This Article is From Jul 14, 2016

The Child Bride Who Still Haunts Me

The Child Bride Who Still Haunts Me

11-year-old Fayrouz Ahmed Haider. Her father married her to help pay for her mother's hospital bills.

Yemen: I met Fayrouz Ahmed Haider in a grim refugee camp in Yemen. Just 11 years old, she was already married. She reminded me of someone else: a girl I had met thousands of miles away in the West African nation of Niger.

Her name was Balki Souley. Like Fayrouz, she had also been married off as a child.

I met Balki in the summer of 2012. She had just lost her son during childbirth, and her body was frail, so weakened by hunger, that she nearly died herself. Balki was 14 then. She was married at 12.

At the time, Balki's father was struggling to scrape together enough money to take care of his 15-member family. There wasn't nearly enough to feed them.

"Sometimes we had food, sometimes we didn't eat," he said. "Whenever we had leftovers, we gave them to Balki. If her hunger wasn't satisfied, there's nothing we could do."
 

Balki Souley, 14, in the village of Kwassaw, Niger, on June 17, 2012.

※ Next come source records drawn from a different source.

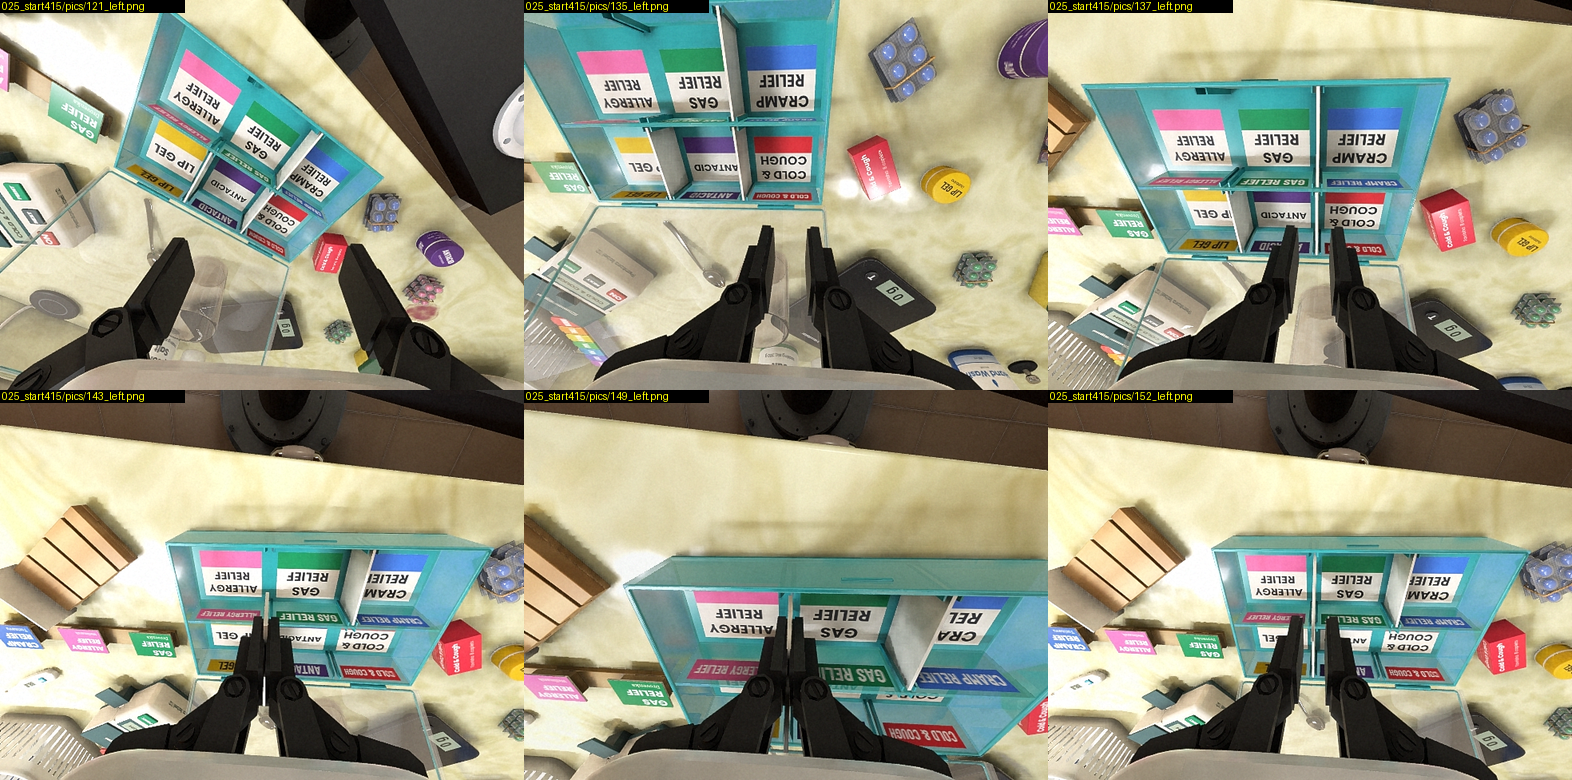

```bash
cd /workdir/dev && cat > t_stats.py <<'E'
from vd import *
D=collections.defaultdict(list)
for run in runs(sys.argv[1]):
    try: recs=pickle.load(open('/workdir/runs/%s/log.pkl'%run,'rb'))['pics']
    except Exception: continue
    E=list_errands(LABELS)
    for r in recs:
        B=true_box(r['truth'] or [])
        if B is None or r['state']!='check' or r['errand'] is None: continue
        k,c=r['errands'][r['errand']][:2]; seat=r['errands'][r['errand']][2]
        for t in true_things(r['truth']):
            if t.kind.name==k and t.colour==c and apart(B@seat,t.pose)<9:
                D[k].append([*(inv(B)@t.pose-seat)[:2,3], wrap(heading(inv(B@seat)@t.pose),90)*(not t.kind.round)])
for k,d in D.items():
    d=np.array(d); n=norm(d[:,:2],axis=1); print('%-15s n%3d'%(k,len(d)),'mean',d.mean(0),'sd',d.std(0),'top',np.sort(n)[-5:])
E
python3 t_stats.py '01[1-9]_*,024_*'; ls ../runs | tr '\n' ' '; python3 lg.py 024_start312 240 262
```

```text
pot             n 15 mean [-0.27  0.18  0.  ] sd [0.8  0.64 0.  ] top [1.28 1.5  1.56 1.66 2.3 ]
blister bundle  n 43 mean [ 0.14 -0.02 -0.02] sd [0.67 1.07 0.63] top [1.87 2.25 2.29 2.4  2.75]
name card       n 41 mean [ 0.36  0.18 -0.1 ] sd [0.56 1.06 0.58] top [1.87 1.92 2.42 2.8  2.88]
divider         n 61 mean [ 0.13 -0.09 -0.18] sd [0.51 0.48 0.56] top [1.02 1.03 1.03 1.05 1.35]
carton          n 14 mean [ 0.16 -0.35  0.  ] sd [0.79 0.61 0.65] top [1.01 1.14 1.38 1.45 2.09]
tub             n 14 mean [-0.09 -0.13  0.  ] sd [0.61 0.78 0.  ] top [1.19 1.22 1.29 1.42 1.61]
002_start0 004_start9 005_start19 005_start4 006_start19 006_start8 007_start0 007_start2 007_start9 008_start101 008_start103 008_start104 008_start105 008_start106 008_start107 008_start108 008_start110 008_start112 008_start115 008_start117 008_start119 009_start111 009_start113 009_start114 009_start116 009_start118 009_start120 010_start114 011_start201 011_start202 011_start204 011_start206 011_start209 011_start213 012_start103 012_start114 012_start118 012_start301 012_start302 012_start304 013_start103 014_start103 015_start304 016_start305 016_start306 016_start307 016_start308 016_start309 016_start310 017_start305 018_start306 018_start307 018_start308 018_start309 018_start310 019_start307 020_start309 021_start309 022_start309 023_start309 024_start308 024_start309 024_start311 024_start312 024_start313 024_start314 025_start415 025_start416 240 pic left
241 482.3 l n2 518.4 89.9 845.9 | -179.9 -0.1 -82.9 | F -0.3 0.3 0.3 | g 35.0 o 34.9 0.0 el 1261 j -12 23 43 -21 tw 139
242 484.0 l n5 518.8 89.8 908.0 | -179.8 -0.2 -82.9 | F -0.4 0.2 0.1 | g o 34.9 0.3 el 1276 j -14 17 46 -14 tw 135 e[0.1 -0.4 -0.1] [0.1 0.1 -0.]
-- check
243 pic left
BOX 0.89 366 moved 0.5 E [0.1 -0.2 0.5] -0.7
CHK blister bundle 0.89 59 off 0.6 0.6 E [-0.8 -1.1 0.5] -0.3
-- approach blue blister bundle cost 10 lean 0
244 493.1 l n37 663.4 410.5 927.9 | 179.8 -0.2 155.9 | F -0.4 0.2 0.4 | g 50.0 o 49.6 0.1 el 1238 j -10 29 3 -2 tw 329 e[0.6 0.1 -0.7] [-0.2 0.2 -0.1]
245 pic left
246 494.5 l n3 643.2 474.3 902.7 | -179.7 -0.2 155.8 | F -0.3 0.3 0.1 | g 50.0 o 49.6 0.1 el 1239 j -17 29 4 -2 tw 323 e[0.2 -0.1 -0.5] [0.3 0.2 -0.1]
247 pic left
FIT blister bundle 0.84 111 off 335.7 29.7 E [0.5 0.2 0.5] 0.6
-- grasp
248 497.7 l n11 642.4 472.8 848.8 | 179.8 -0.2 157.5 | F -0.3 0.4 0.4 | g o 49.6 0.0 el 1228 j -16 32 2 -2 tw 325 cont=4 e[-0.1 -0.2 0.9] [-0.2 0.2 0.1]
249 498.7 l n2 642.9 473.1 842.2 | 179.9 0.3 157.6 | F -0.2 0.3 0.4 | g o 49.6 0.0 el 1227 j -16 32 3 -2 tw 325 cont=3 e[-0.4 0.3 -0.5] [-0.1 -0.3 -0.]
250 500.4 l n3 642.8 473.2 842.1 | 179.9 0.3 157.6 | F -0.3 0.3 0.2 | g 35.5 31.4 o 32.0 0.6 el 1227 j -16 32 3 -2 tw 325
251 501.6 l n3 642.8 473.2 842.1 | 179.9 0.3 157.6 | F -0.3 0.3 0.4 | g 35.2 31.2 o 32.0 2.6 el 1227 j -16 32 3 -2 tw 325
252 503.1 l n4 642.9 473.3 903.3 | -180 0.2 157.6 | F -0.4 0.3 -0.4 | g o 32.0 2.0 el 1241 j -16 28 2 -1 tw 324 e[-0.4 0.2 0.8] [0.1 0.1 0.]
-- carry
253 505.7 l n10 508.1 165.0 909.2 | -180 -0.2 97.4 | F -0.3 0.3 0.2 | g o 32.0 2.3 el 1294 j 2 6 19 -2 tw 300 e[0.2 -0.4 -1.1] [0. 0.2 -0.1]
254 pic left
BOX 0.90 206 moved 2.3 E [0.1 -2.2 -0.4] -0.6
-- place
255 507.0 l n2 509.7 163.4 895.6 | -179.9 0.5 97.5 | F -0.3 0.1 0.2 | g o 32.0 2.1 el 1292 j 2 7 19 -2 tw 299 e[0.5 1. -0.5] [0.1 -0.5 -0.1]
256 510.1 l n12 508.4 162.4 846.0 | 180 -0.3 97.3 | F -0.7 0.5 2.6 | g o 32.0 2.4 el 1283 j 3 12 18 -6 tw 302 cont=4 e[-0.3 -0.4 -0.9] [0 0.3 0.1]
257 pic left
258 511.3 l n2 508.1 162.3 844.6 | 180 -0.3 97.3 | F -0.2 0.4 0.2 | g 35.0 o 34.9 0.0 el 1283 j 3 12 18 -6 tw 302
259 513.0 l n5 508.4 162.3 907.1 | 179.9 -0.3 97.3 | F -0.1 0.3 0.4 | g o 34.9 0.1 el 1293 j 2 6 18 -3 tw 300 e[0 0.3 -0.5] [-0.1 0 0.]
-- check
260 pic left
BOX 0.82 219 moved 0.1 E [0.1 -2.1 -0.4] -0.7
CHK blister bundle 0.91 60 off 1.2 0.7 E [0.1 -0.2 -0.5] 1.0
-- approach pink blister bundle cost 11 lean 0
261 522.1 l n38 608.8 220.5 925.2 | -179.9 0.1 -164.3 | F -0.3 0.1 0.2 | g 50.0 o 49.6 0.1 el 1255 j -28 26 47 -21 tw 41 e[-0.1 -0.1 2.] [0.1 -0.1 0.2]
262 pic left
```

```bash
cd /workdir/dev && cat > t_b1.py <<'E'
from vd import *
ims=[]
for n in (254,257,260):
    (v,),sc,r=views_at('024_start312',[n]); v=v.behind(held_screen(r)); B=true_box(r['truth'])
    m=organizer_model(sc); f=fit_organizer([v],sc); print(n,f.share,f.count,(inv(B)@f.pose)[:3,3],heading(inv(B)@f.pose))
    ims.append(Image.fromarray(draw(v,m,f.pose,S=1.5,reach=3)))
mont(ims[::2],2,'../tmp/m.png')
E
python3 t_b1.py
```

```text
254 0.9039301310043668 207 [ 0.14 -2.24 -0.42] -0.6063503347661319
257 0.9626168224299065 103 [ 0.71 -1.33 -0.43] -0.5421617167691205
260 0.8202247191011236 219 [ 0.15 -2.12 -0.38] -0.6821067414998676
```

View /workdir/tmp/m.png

Then, as it is the case now, Niger has the world's highest rate of child marriage. Back then, a hunger crisis was affecting millions of people across the Sahel region. Humanitarian agencies were concerned that more and more desperate parents would marry off their daughters for the dowries they fetch to ensure their family's survival.

In Yemen, the civil war is doing just that.

In Balki, I saw Fayrouz's potential future. Fayrouz was married off to a 25-year-old man, and his dowry was used for medical treatment for her mother and to pay off debts. But when the man tried to have sex with her, Fayrouz ran away. But she intends to go back to her husband, not least because her struggling family needs the rest of the dowry, which will be paid only when she returns.

"He calls me every day," Fayrouz told me, referring to her husband. "He asks me when I'll come back."

"I tell him I won't come back until I am old enough," she continued.

When I asked when that will be, Fayrouz replied:

"After a year of two, I will go back to him."

That would make her around the same age when Balki became pregnant and subsequently lost her child.